Prasophyllum exile

Scientific classification
- Kingdom: Plantae
- Clade: Tracheophytes
- Clade: Angiosperms
- Clade: Monocots
- Order: Asparagales
- Family: Orchidaceae
- Subfamily: Orchidoideae
- Tribe: Diurideae
- Subtribe: Prasophyllinae
- Genus: Prasophyllum
- Species: P. exile
- Binomial name: Prasophyllum exile D.L.Jones & R.J.Bates

= Prasophyllum exile =

- Authority: D.L.Jones & R.J.Bates

Species of orchid

Prasophyllum exile is a species of orchid endemic to a relatively small area of eastern Australia. It has a single tubular, green leaf and up to ten scented, green or purplish-brown and white flowers with a white labellum. It is similar to P. brevilabre and was formerly treated as a slender form of that species with fewer, more well-spaced flowers.

==Description==
Prasophyllum exile is a terrestrial, perennial, deciduous, herb with an underground tuber and a single tube-shaped, almost thread-like leaf up to 60-120 mm long and 2 mm wide with a purplish base. Between two and ten flowers are well-spaced along a flowering spike up to 200 mm tall. The flowers are greenish or purplish-brown and white and, as with others in the genus, the flowers are inverted so that the labellum is above the column rather than below it. The dorsal sepal is linear to egg-shaped, 4-6 mm long and about 2 mm wide. The lateral sepals are 5-7 mm long, about 1 mm wide and joined for most of their length. The petals are linear to oblong, 4-6 mm long and slightly wavy near their ends. The labellum is white and oblong, 5-7 mm long and about 3 mm wide. It is turned back on itself so that its tip almost touches its base, and its edges are wavy. There is a linear to egg-shaped, shiny greenish callus in the centre of the labellum. Flowering occurs from June to early September.

==Taxonomy and naming==
This orchid was first formally described in 1991 by David Jones and Robert Bates from a specimen collected near Torbanlea and the description was published in Australian Orchid Research. The specific epithet (exilis) is a Latin word meaning "thin, slender, meager or weak" referring to the habit of this species. It had previously been treated as a slender form of P. brevilabre.
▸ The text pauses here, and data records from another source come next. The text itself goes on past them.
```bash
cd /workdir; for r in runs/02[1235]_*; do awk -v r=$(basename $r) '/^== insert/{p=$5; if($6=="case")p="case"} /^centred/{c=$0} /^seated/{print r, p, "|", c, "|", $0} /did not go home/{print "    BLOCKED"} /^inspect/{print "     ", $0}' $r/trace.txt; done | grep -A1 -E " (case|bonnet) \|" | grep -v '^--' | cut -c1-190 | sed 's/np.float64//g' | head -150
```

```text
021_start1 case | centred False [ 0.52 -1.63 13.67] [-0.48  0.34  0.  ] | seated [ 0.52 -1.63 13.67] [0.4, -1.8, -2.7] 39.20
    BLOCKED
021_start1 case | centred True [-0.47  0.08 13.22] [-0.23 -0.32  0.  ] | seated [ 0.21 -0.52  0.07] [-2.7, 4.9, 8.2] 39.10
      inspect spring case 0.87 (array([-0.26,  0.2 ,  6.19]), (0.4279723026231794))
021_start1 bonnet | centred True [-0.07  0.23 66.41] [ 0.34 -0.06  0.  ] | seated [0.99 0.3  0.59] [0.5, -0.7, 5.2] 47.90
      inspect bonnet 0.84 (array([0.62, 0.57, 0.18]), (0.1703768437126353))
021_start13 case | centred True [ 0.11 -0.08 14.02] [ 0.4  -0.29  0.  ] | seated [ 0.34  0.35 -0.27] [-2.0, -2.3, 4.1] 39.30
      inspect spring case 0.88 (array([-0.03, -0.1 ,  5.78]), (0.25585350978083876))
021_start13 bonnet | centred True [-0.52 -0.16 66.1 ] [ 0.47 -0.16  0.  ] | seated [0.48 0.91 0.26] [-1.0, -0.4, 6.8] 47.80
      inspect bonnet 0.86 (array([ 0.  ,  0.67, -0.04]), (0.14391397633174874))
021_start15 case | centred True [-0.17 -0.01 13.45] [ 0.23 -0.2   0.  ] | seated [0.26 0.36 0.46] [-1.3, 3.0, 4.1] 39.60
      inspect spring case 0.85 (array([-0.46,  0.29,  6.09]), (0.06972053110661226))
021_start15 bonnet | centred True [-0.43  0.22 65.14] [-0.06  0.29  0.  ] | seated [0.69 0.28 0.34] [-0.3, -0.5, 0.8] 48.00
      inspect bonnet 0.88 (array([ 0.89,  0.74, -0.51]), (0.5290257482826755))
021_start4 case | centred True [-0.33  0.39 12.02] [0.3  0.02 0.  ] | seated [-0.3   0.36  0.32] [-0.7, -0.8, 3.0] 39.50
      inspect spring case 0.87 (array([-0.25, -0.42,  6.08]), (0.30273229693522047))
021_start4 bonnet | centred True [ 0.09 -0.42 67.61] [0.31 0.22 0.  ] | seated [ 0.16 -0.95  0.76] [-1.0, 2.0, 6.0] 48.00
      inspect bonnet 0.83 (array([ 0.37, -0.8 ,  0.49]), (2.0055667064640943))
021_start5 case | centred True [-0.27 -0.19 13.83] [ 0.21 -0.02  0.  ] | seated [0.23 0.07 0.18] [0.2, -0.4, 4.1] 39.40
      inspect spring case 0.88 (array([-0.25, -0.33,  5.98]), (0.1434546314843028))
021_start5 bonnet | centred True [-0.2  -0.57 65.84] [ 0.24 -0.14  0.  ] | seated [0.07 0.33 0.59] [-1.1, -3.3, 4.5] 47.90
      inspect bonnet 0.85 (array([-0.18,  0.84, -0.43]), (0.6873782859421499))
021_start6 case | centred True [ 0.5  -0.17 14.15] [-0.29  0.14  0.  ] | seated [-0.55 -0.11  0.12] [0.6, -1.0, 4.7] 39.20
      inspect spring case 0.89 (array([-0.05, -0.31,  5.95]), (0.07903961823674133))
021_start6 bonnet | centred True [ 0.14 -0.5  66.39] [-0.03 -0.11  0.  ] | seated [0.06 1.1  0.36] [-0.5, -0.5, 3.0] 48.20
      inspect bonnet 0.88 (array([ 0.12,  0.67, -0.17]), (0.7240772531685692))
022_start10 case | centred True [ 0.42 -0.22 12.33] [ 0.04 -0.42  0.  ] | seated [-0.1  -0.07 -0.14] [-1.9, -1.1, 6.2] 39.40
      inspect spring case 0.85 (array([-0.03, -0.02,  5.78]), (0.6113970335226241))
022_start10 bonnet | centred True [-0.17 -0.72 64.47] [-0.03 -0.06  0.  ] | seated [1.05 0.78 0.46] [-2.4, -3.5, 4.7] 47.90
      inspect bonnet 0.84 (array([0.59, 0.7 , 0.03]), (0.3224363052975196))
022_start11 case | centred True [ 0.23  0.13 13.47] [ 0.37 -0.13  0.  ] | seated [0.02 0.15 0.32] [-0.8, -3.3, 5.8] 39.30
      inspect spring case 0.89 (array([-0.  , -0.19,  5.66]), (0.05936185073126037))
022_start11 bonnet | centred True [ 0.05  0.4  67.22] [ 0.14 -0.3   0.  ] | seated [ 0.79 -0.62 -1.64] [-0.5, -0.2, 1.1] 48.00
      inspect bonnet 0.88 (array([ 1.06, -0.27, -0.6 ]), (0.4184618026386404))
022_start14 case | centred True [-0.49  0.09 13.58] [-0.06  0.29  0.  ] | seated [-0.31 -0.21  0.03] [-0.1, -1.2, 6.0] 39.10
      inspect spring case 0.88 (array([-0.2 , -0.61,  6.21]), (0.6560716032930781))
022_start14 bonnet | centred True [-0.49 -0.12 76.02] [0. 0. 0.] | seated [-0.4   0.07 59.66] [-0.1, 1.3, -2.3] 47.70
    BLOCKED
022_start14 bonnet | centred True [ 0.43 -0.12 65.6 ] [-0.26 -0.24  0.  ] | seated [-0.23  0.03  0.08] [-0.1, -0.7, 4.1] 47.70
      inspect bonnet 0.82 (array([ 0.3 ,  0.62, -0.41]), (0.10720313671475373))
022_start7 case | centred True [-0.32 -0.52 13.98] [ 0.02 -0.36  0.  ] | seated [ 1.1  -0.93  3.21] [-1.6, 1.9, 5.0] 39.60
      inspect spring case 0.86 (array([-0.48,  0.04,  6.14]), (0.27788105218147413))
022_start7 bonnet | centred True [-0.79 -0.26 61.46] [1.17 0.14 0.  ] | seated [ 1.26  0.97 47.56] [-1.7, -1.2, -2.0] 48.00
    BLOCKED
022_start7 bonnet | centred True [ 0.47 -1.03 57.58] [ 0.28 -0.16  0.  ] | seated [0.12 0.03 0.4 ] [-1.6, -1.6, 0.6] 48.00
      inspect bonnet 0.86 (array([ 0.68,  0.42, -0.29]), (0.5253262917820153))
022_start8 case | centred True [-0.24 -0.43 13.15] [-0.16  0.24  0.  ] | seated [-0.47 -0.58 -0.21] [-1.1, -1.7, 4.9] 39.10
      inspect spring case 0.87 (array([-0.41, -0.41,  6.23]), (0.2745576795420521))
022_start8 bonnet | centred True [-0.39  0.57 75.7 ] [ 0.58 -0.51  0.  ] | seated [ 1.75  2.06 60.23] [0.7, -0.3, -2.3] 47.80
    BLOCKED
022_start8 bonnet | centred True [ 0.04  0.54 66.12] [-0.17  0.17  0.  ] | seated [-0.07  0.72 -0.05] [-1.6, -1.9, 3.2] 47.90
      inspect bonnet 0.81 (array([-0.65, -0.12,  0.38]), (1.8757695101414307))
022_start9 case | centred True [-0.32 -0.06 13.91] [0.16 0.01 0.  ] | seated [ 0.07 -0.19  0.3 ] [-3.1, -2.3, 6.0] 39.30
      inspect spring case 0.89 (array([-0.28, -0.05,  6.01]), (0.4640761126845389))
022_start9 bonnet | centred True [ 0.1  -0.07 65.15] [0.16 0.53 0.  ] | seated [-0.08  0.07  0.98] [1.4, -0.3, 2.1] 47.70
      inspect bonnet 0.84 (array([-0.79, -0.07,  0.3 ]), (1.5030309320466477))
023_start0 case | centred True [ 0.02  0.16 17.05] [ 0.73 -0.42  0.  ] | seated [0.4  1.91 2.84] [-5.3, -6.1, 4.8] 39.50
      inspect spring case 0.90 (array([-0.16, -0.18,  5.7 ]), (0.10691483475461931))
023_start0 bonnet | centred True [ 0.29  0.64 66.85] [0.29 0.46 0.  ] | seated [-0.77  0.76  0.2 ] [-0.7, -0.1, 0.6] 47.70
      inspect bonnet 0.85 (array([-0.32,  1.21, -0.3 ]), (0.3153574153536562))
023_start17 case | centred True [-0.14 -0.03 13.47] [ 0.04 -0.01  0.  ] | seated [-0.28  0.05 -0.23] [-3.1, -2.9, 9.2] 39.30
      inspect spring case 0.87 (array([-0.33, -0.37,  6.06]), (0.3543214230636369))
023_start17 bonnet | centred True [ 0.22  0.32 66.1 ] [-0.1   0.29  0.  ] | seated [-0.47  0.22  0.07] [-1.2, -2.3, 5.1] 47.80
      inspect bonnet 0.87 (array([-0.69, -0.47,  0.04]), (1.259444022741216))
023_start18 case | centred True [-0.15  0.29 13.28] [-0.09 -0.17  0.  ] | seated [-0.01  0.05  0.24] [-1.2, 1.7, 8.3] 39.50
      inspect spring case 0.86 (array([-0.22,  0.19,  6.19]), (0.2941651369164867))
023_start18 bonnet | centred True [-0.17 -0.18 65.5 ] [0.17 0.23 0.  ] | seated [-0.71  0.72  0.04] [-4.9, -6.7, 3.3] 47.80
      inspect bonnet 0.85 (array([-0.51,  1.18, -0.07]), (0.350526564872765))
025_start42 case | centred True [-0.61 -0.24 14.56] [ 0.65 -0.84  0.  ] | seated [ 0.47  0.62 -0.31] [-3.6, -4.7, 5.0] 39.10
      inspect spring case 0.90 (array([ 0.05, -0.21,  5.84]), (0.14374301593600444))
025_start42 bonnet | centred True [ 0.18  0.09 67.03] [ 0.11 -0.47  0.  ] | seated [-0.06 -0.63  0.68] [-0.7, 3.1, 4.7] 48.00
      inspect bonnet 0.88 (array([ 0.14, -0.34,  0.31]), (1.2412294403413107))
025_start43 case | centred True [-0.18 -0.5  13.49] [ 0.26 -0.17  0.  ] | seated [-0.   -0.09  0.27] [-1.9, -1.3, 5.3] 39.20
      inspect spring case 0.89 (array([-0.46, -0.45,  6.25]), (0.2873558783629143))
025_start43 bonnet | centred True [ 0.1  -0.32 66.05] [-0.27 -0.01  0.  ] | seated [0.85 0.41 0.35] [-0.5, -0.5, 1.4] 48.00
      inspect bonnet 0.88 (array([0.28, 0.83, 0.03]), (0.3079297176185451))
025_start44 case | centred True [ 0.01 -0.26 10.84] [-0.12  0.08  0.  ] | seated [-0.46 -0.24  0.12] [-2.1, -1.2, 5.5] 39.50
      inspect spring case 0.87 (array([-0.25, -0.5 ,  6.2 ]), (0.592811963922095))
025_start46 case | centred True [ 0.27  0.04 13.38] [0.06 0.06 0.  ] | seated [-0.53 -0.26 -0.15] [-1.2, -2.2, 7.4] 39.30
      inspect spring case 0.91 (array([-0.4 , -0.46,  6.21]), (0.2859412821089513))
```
The genus name (Prasophyllum) is derived from Ancient Greek words which have neuter case, requiring the specific epithet to be neutral. The correct name should therefore be Prasophyllum exile.

==Distribution and habitat==
Prasophyllum exile grows in damp, grassy places in coastal and near-coastal forest and woodland. It occurs from Cudgen in far north-eastern New South Wales north to south-eastern Queensland.